Kejadian ini berawal ketika korban tidak pulang ke rumah hingga waktu salat Jumat, menyimpangi kebiasaannya. Keterlambatan itu membuat keluarganya cemas dan segera memulai pencarian mandiri.
"Biasanya anak ini sudah pulang saat waktu salat Jumat. Karena tidak kunjung datang, orang tuanya mulai mencari ke tempat-tempat yang biasa ia kunjungi," jelas Kepala Desa Bawangan, Bakhtiar Efendi.
Pencarian awal oleh keluarga segera terfokus pada bantaran sungai di Dusun Ngumpak. Di sana, mereka menemukan sepeda korban terparkir di atas tanggul dekat jembatan. Temuan krusial ini menjadi titik tolak operasi pencarian.
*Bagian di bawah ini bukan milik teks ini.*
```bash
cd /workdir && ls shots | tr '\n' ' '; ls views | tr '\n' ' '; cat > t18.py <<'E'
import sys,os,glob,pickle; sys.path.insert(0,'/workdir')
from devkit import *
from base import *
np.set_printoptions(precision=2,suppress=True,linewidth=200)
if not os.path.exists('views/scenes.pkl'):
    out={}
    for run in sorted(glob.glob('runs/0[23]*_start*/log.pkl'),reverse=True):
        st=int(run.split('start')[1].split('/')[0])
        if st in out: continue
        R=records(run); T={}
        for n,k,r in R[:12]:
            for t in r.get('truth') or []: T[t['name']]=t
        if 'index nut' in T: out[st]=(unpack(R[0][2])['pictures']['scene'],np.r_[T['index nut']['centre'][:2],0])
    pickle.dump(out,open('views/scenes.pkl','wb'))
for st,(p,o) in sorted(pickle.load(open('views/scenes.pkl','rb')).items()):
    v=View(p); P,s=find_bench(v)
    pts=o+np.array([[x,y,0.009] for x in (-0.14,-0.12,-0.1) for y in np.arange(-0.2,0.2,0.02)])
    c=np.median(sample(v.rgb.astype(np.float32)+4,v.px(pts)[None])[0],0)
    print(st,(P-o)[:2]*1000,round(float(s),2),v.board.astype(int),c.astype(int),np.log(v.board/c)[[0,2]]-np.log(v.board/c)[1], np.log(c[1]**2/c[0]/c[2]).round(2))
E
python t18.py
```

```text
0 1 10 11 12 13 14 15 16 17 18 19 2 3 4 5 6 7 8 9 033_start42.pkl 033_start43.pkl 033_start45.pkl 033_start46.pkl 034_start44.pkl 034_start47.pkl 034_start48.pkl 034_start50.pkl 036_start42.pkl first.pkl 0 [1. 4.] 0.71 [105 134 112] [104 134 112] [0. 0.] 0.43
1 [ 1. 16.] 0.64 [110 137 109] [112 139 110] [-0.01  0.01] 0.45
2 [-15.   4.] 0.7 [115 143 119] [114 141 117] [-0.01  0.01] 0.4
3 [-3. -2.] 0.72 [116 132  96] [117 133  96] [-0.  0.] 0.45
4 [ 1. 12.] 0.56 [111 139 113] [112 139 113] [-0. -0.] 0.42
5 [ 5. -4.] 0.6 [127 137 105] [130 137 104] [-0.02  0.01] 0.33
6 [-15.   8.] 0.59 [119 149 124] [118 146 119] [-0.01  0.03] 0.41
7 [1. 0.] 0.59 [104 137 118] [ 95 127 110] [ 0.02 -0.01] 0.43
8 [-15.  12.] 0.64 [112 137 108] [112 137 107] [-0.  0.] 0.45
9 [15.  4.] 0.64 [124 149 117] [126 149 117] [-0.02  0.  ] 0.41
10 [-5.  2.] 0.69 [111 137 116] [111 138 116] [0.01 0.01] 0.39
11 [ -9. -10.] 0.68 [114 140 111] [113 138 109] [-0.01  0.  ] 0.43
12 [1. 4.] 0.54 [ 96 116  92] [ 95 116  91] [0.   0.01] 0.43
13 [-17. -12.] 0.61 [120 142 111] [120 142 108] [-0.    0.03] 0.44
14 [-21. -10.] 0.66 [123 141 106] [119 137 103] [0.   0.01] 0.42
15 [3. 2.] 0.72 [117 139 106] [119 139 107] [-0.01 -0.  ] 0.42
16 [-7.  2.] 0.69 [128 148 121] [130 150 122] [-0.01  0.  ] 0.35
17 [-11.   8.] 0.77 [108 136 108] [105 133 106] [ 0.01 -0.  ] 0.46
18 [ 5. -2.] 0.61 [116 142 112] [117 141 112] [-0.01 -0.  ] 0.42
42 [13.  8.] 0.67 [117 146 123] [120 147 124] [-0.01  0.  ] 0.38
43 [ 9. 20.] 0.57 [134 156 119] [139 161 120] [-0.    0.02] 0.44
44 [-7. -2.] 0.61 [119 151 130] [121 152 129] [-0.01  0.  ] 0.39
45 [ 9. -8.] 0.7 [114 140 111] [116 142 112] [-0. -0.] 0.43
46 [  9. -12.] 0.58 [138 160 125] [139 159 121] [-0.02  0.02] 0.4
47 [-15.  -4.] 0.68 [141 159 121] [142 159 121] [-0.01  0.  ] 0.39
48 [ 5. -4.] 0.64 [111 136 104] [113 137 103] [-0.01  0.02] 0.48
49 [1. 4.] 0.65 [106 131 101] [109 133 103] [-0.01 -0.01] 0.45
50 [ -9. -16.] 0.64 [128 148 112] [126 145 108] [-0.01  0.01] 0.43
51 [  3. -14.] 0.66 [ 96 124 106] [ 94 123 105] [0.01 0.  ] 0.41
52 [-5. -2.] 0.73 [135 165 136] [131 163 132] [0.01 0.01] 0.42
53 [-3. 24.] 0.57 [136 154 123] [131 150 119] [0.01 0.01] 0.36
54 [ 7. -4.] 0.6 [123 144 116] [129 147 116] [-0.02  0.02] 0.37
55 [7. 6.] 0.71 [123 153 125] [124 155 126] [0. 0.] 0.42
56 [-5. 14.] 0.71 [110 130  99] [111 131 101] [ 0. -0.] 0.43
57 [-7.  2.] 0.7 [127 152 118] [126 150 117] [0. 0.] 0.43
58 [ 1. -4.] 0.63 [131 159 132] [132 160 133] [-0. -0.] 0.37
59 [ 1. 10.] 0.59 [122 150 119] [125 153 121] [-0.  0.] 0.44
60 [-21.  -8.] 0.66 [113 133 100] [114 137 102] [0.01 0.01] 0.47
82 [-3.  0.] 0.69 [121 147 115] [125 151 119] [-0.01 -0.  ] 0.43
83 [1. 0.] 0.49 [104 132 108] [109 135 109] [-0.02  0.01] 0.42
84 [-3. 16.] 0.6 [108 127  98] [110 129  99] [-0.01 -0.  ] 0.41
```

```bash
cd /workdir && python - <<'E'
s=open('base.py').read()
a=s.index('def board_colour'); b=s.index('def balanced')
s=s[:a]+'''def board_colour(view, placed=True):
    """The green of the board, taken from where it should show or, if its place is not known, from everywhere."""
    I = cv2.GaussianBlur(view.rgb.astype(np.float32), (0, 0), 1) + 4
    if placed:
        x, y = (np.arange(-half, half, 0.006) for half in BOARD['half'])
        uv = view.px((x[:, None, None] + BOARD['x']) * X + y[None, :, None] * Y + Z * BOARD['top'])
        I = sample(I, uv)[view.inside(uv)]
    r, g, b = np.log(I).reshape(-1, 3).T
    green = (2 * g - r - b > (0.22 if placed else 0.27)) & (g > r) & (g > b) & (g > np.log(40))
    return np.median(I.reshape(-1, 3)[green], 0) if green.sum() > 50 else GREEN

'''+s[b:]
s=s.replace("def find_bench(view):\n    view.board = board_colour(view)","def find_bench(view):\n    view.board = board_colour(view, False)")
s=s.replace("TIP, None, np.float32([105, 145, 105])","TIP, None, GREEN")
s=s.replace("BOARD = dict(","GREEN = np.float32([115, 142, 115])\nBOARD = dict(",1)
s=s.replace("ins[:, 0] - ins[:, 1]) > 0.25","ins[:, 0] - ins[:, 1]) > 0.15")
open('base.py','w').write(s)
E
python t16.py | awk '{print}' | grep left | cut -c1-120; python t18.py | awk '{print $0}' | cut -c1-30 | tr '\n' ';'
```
"Yang ditemukan pertama kali hanyalah sepedanya, terparkir di dekat jembatan. Anaknya tidak ada," kata Bakhtiar.
Petunjuk semakin kuat ketika warga melaporkan melihat korban memancing di lokasi tersebut pada pagi hari bersama dua orang teman. Selain itu, dalam penyisiran awal, warga juga menemukan joran pancing milik korban terendam di dalam sungai, tidak jauh dari tempat sepeda ditemukan.
Temuan-temuan ini segera dilaporkan kepada Badan Penanggulangan Bencana Daerah (BPBD) Kabupaten Jombang untuk meminta bantuan pencarian sistematis.
Menerima laporan tersebut, Tim BPBD Jombang langsung diterjunkan ke lokasi. Mereka melakukan penyisiran terpadu dan menyeluruh di area sungai sekitar lokasi terakhir korban terlihat, dengan fokus pada titik-titik yang diindikasikan oleh temuan sepeda dan joran.
"Setelah mendapat laporan, tim kami segera bergerak melakukan penyisiran di lokasi awal korban terlihat. Pencarian kami lakukan secara metodis di area yang diperkirakan," ujar Kepala Pelaksana BPBD Jombang, Wiku Birawa Felipe Dias Quintas.
Setelah beberapa jam beroperasi, upaya pencarian yang terkoordinasi tersebut akhirnya membuahkan hasil. Pada pukul 17.30 WIB, jasad korban berhasil ditemukan.
"Korban berhasil kami temukan di dasar sungai, tepat di bawah jembatan, tidak jauh dari titik awal ia diduga memancing. Tim kami langsung melakukan evakuasi dan membawa korban ke rumah sakit untuk proses lebih lanjut," jelas Wiku.
Dengan ditemukannya korban, proses pencarian yang melibatkan berbagai pihak ini dinyatakan selesai. Pihak desa dan BPBD kembali mengimbau masyarakat, terutama orang tua dan anak-anak, untuk meningkatkan kewaspadaan dan selalu memastikan pengawasan orang dewasa dalam setiap aktivitas di dekat perairan yang berpotensi bahaya. (*)
Editor : Rizqi Ardian
What's Your Reaction?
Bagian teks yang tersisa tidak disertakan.